Sunday, November 22, 2009

MICROSCOPIC WORLD

1st place: Water flea
This eerily beautiful image of a water flea with its bright green "crown of thorns" takes the top prize in the 2009 Olympus BioScapes competition. The exoskeletal crown helps protect the flea against predators. This image, created by University of Albrecht zoologist Jan Michels, reveals not only the exoskeleton but also interior detail - right down to the nuclei within its cells, seen as tiny, glowing blue dots.


2nd place: Plant cell nucleus
This second-place image from Berkeley's Chung-Ju Rachel Wang shows a ladderlike protein structure inside the nucleus of a corn plant cell. The structure, known as a synaptonemal complex, forms between pairing chromosomes during cell division. This may be the first-ever high-resolution 3-D image of this complex ever captured with light microscopy. The two parallel axes of this complex, which run the length of each chromosome, are seen as two threads spaced as little as 100 nanometers apart and twisting around each other in a helix.


3rd place: Microbial sex
This is a sequence of stills taken from a movie titled "Sexual Attraction in Spyrogyra." The movie, produced by the University of Melbourne's Jeremy Pickett-Heaps, depicts sexual reproduction in simple algae captured in time-lapse video over two hours. One cell becomes quite amoeboid as it squeezes through the narrow fertilization tube that the partner cells have just built between them. The movie won third place in the 2009 Olympus BioScapes contest.
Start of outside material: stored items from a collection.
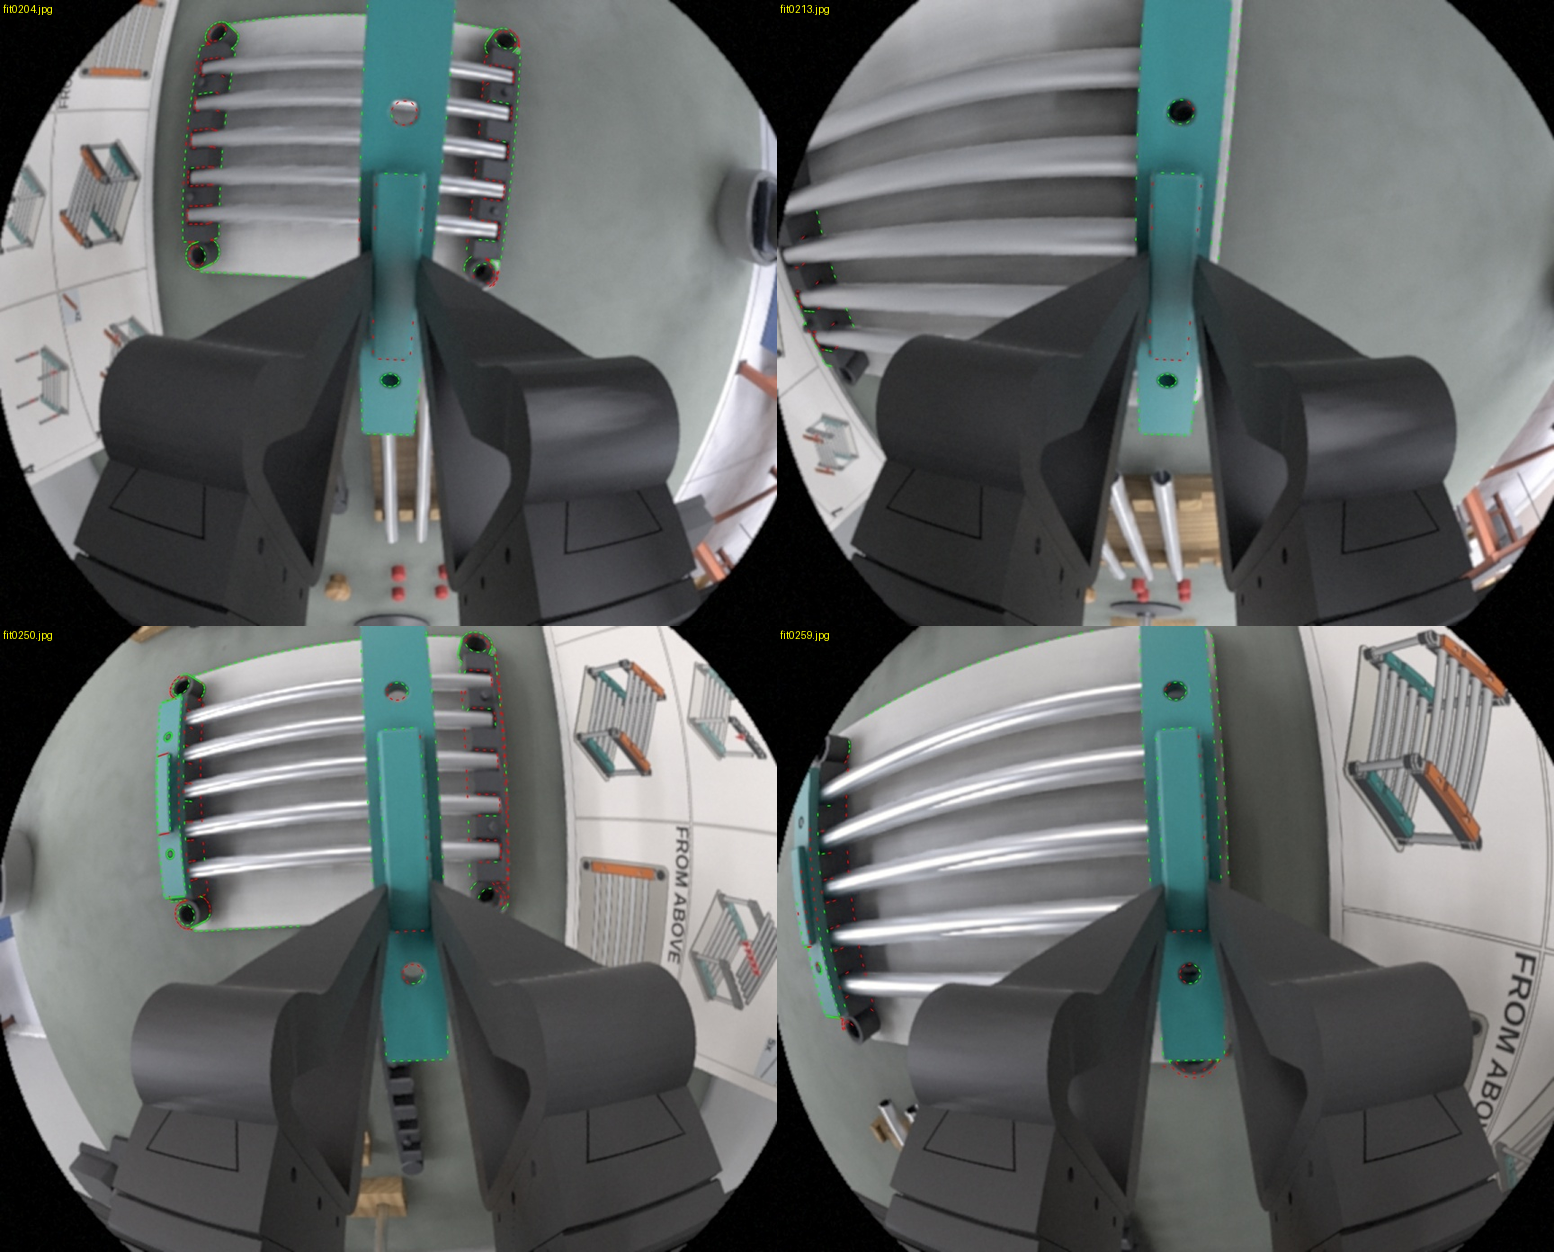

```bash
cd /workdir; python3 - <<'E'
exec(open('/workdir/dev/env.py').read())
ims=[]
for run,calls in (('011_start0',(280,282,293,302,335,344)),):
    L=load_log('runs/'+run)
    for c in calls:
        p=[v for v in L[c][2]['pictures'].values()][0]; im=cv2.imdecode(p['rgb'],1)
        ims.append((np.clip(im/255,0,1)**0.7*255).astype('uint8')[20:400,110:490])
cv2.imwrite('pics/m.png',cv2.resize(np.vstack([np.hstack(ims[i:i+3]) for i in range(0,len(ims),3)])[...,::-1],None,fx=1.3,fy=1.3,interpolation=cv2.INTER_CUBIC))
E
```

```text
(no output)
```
4th place: Freshwater algae
The University of Washington's Charles Krebs used phase contrast microscopy to create this 100x image of freshwater algae (Haematococcus pluvialis). The species is known for its ability to synthesize a red pigment known as astaxanthin, which has powerful antioxidant properties. This picture won fourth place in the 2009 Olympus BioScapes competition.



5th place: Poisoned algae
This image, created by Skidmore College biologist David Domozych, shows one-celled Penium algae that are breaking apart after treatment with a microtubule poison known as oryzalin. The picture won fifth place in the 2009 Olympus BioScapes contest.



6th place: Man o' War tentacle
Notorious for its painful, powerful sting, the Portuguese Man o' War has a gas-filled floating chamber that supports tentacles with stinging cells. Here you can see the pink batteries of stinging cells and a delicate muscular band that is responsible for the high contractibility of the tentacles. The image by the University of Sao Paulo's Alvaro Migotto won sixth place in the 2009 Olympus BioScapes contest.



7th place: Brainbow
Long, slender nerve fibers known as axons cover the tail of a 3-day-old larval zebrafish in this "Brainbow" image, created using confocal microscopy. In the Brainbow technique, cells randomly pick up combinations of red, yellow and cyan fluorescent proteins so that they each glow in a particular color. This provides a way to distinguish between neighboring cells in the nervous system and follow their pathways. The image by Harvard's Albert Pan won seventh place in the Olympus BioScapes contest.



8th place: Uncommon flower
Heiti Paves, a researcher at Estonia's Tallinn University of Technology, used confocal microscopy to capture this uncommon image of a single Arabidopsis thaliana flower. Arabidopsis thaliana, also known as thale cress, is a common model organism in plant biology and genetics. The picture won eighth place in the 2009 Olympus BioScapes contest.



Ninth place: Salmon embryos
Haruki Fujimake of Mount Holyoke College in Massachusetts captured this colorful closeup of Atlantic salmon embryos from Bryant Pond, Maine. The image won ninth place in the 2009 Olympus BioScapes Digital Imaging Competition.



10th place: Neurons
The 2009 Olympus BioScapes Imaging Competition showcases microscopic photos and movies of life science subjects. This image by Gist Croft and Mackenzie Weygandt of Columbia University and Project ALS won 10th place in the contest. It shows motor neurons affected by amyotrophic lateral sclerosis, also known as Lou Gehrig's disease. To create these neurons, skin cells were taken from an 83-year-old ALS patient and reprogrammed to become induced pluripotent stem cells. Those cells were then transformed into neurons. Studying such neurons will help scientists combat ALS.